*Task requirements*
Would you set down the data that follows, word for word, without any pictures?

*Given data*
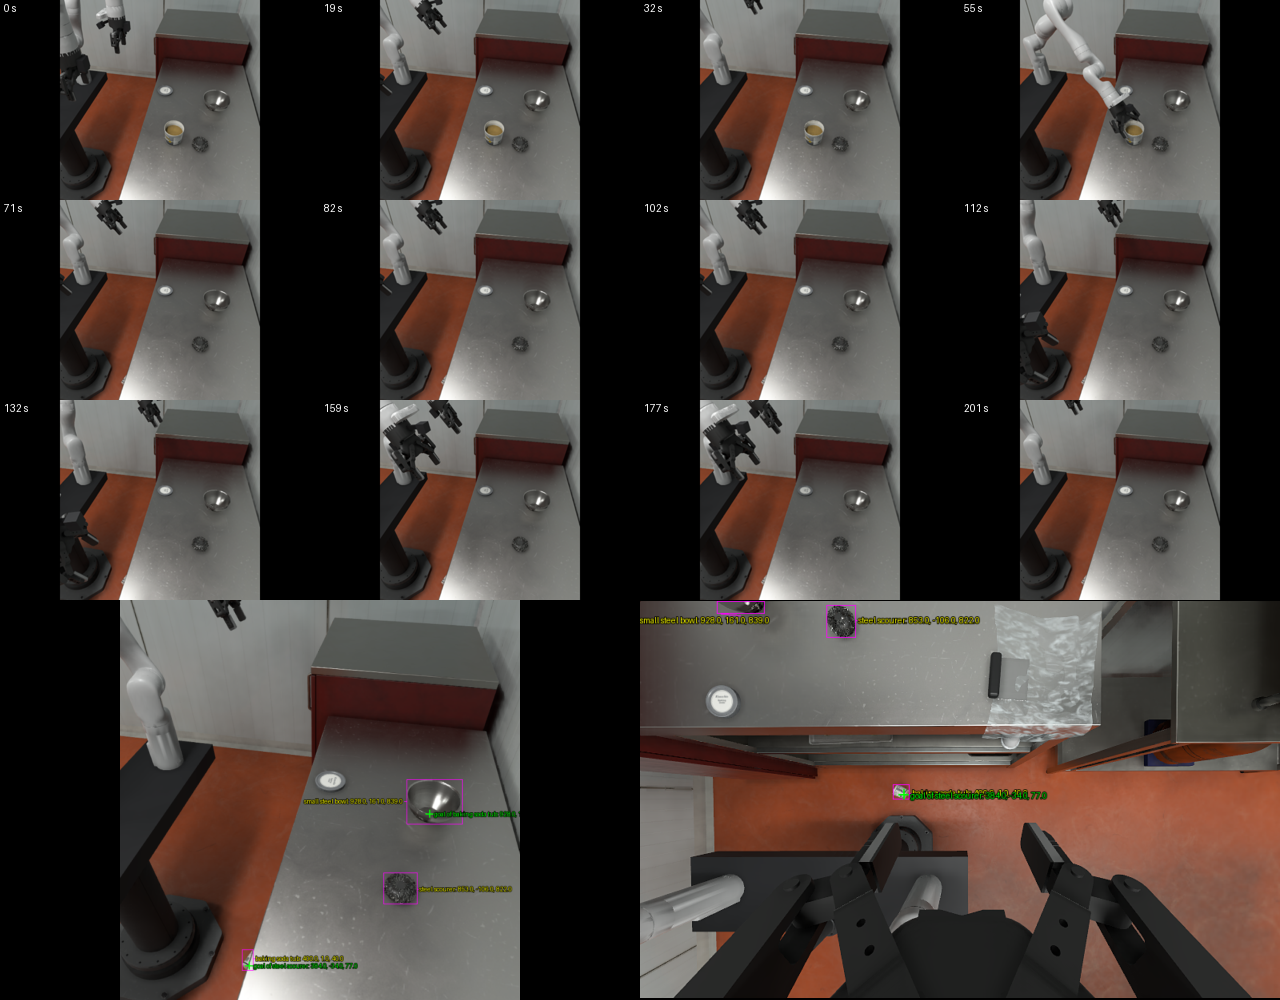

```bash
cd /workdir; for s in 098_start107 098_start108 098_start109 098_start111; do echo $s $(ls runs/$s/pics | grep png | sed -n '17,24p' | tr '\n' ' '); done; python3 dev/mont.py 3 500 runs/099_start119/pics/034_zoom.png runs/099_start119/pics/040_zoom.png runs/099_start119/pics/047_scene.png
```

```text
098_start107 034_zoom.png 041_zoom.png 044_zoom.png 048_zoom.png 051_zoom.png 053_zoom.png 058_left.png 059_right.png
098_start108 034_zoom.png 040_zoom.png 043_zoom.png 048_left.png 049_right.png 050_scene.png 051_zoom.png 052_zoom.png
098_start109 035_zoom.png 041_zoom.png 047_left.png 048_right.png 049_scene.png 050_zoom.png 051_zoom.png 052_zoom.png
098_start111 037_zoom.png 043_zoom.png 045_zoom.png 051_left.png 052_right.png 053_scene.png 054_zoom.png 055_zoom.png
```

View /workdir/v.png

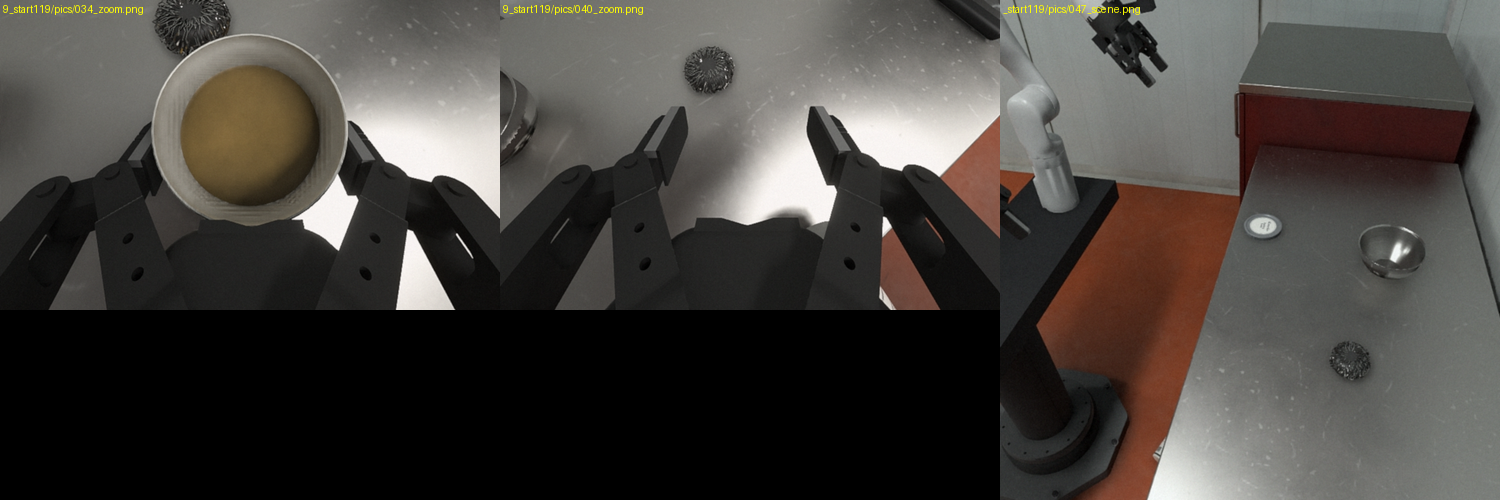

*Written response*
```bash
cd /workdir; for s in 098_start107 098_start108 098_start109 098_start111; do echo $s $(ls runs/$s/pics | grep png | sed -n '17,24p' | tr '\n' ' '); done; python3 dev/mont.py 3 500 runs/099_start119/pics/034_zoom.png runs/099_start119/pics/040_zoom.png runs/099_start119/pics/047_scene.png
```

```text
098_start107 034_zoom.png 041_zoom.png 044_zoom.png 048_zoom.png 051_zoom.png 053_zoom.png 058_left.png 059_right.png
098_start108 034_zoom.png 040_zoom.png 043_zoom.png 048_left.png 049_right.png 050_scene.png 051_zoom.png 052_zoom.png
098_start109 035_zoom.png 041_zoom.png 047_left.png 048_right.png 049_scene.png 050_zoom.png 051_zoom.png 052_zoom.png
098_start111 037_zoom.png 043_zoom.png 045_zoom.png 051_left.png 052_right.png 053_scene.png 054_zoom.png 055_zoom.png
```

View /workdir/v.png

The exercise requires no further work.